Now.  About that Handkerchief
Fast forward again, this time to 12 July 1990.  I was back on the bike properly and had my weight down to 88kg (194lb).  It was a sunny winter day and I had travelled about 15 miles when I met up with Ian (I offer his name to ensure that he feels guilt), one of the more enlightened members of our local bike club, who in 1990 owned the first dual suspension MTB in the region.
We were rolling along comfortably having a chat when we suffered the torture of a red traffic light.  Ian was on his dually which had thumb shifters compared to my friction down tube shifters.  We were trackstanding side by side when the light went green.  His lower gear gave him the jump while I wound up the 52×17.  On the far side of the intersection was a piece of painters rag on the road.  Ian gave it a flick with his back wheel throwing it up in the air a little.  I thought I would jam it back down onto the road with my front wheel.  I thought wrong.
Has anyone ever noticed how flexible a piece of cloth is?  I did.  Too late.  It wrapped around my rim and tyre then spun up with the wheel and jammed between the tyre and fork crown.  I mean JAMMED.  Not like a chip packet in the rear stays.  The front wheel locked with me out of the seat accelerating hard.
Time Slows Down
It has been said before and I can confirm it here, things do move in slow motion when you know something bad is about to happen.  It was a beautiful warm day and I was planning on doing about 80 miles on my own.  I made an executive decision to go without my helmet as it was a safe solo trip with no hairy descents planned. 

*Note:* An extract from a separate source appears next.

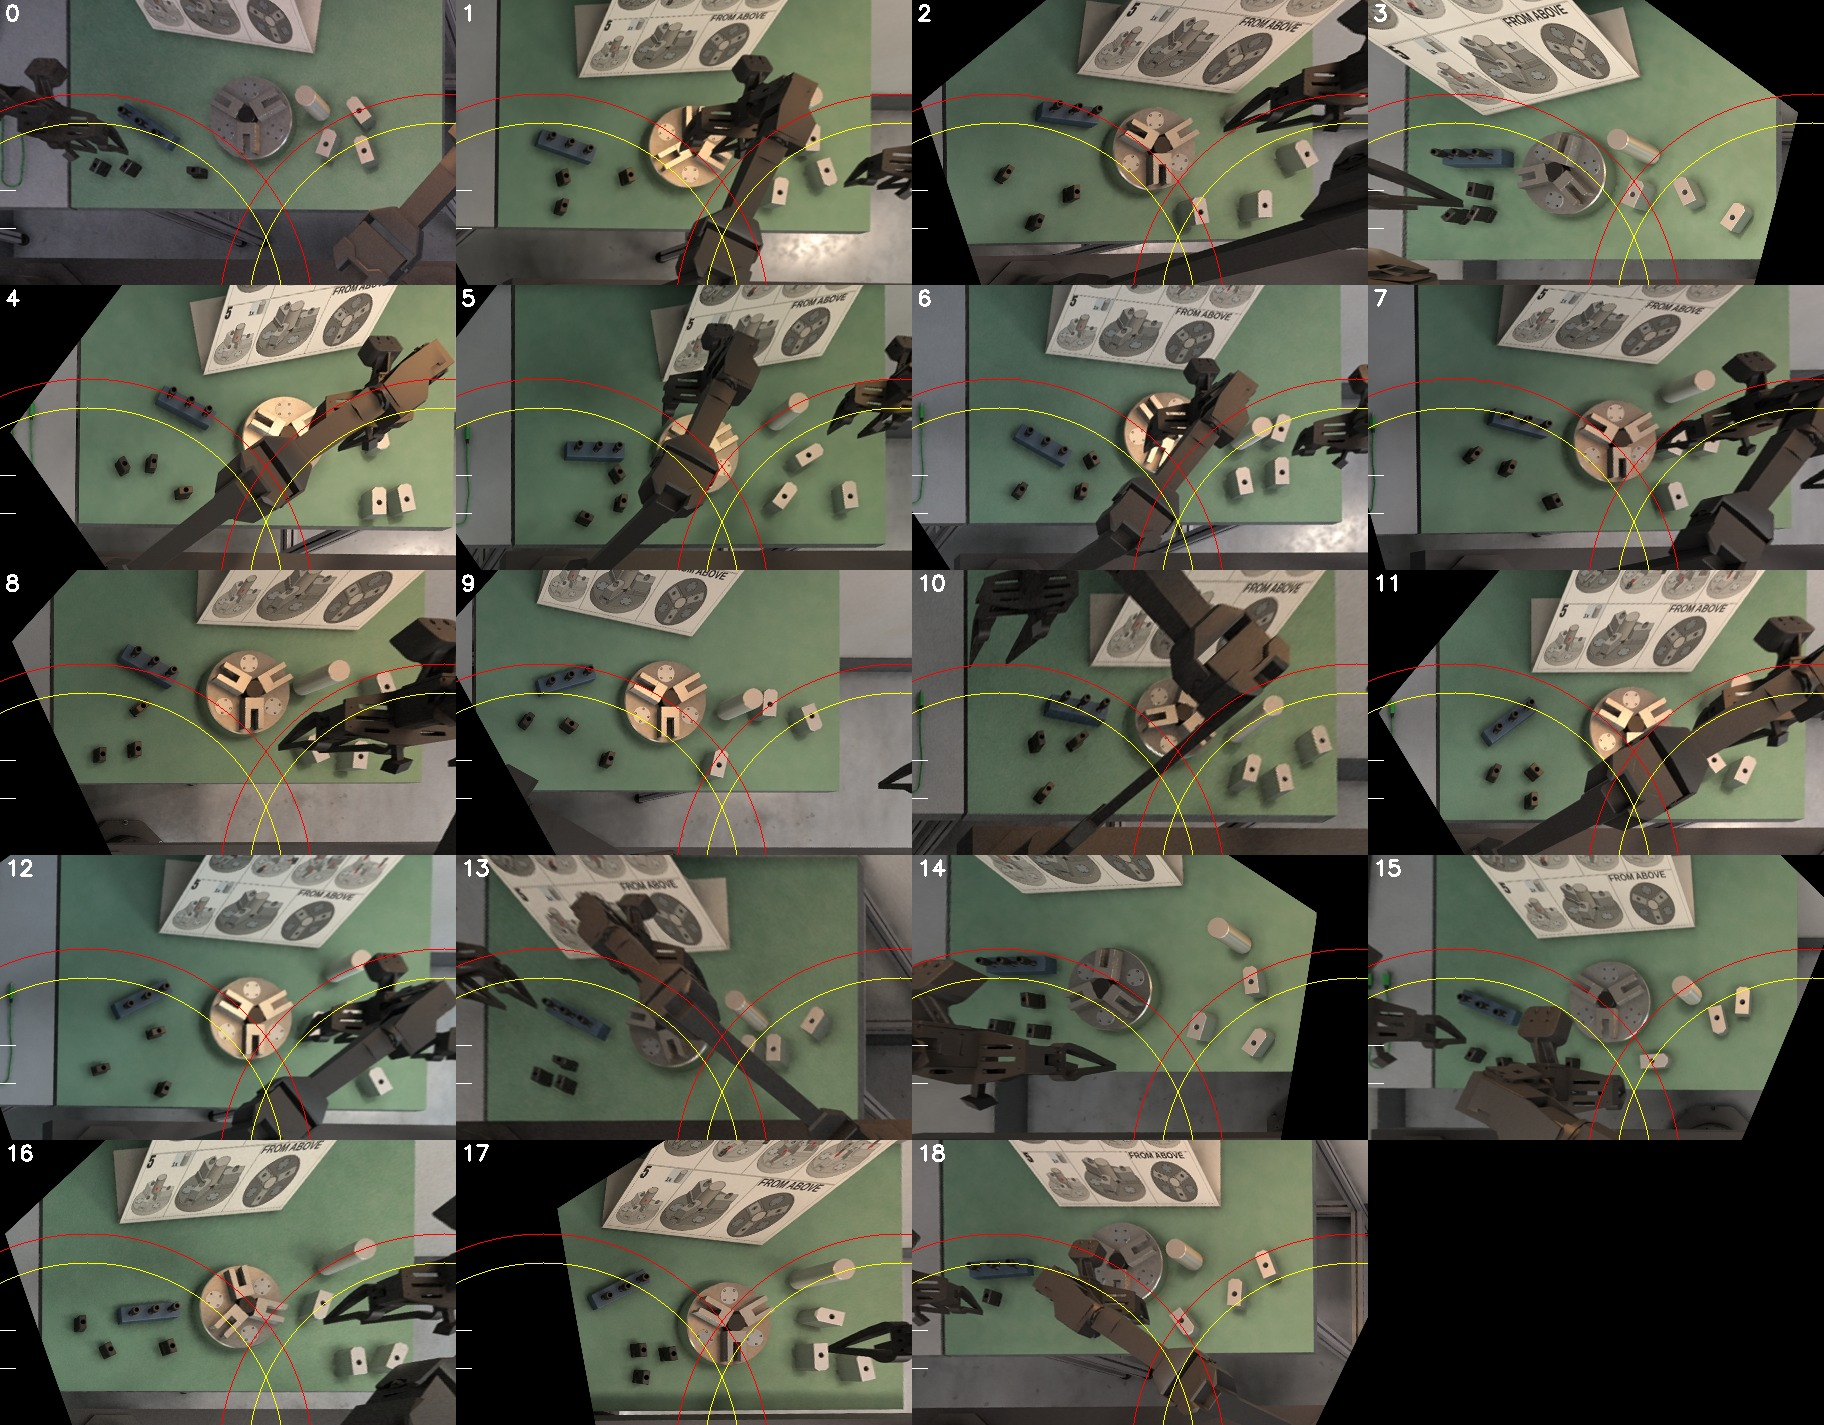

Slow motion comes in handy.  It gave me time to think, "I wish I wore my helmet, I wish I wore my helmet, I wish I wore my helmet, I wish I wore my helmet".  Yes, I clearly remember thinking that 4 times as I sailed through the air.  I was also twisting my head and shoulders trying to avoid my head being the first part of me to arrive at the ground.  This only partially worked as my head arrived at it’s destination only a nano-second after my shoulder.  Fortunately the blow to the head worked a lot like an anaesthetic, thus rendering me oblivious to the horrible sound and initial pain of a broken collarbone.
Ian came back quickly when he realised what had happened, and was full of apologies when he realised how.  Fortunately he worked at the local bike shop and my bike was repaired long before I was.
Now before I further disclose how soft my bones are with tomorrows story, why don’t you all tell me a horror story that involves a terrifying injury caused by a trivial item.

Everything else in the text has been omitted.